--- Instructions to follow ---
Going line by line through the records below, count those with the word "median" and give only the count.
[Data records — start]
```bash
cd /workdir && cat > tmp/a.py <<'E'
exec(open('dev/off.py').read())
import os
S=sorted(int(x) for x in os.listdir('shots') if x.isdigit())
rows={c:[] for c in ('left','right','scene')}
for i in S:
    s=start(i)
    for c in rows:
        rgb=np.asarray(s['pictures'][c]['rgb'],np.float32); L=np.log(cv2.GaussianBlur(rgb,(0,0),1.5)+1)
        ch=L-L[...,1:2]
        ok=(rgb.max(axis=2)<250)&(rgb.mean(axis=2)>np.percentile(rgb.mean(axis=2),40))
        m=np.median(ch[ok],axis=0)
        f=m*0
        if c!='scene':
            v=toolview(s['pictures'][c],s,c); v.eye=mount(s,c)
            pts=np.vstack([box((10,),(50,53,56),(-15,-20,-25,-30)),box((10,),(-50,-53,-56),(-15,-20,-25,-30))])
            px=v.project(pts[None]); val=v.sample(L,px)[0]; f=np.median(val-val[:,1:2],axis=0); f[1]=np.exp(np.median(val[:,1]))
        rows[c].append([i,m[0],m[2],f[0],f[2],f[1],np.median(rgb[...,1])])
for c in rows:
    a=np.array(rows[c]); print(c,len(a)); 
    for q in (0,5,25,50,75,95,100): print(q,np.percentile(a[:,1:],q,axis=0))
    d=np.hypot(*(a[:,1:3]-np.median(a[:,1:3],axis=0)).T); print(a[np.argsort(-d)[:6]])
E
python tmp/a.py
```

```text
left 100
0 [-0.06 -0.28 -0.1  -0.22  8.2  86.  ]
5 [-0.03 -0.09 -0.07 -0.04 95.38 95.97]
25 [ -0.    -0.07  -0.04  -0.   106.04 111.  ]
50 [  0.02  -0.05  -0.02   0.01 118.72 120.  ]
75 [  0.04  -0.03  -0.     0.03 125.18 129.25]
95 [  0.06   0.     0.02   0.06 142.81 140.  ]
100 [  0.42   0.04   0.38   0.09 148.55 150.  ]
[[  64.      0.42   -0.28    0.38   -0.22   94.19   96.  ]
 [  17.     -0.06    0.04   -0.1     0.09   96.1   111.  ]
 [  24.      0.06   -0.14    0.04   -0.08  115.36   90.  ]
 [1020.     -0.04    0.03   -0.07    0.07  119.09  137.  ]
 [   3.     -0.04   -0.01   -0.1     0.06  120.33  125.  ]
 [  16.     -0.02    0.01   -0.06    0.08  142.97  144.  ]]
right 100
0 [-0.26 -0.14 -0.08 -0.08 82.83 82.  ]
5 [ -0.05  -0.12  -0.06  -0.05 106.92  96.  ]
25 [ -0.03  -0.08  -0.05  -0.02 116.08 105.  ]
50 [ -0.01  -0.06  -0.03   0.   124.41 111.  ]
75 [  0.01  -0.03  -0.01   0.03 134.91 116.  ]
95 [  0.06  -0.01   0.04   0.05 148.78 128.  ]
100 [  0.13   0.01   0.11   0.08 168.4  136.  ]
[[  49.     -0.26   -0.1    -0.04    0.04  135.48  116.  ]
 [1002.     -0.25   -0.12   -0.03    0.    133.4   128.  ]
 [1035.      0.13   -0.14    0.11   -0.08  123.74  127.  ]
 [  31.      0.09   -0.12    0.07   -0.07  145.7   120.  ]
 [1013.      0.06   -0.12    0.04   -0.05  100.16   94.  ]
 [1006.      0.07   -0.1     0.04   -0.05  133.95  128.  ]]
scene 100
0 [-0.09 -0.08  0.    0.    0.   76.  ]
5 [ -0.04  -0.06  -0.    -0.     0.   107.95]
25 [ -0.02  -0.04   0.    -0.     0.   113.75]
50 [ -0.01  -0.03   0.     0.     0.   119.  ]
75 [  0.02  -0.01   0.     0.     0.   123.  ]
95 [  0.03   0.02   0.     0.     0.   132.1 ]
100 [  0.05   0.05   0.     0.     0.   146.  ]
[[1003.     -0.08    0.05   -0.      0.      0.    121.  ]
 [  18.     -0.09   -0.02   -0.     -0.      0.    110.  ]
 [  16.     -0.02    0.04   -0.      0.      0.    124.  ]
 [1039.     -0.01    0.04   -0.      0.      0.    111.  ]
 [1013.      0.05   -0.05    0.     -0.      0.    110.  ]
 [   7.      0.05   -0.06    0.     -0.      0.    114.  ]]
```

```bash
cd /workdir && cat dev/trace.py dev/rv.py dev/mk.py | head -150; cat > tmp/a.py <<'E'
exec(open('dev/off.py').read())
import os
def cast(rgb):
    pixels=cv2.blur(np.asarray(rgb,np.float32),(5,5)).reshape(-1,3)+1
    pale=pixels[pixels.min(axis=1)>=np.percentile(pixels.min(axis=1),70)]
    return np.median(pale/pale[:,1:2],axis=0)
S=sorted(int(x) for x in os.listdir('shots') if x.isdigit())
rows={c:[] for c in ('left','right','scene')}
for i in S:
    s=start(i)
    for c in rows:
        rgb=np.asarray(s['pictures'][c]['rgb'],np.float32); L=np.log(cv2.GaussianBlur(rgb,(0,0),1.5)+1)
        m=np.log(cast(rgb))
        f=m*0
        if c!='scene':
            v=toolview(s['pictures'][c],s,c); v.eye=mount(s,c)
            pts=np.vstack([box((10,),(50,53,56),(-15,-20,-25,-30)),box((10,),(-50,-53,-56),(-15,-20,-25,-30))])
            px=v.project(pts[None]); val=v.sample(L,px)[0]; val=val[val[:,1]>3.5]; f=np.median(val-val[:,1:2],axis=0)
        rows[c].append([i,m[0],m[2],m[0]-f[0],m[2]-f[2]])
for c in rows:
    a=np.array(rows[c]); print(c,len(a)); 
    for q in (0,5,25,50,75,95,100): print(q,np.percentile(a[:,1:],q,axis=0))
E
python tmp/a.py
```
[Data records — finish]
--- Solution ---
6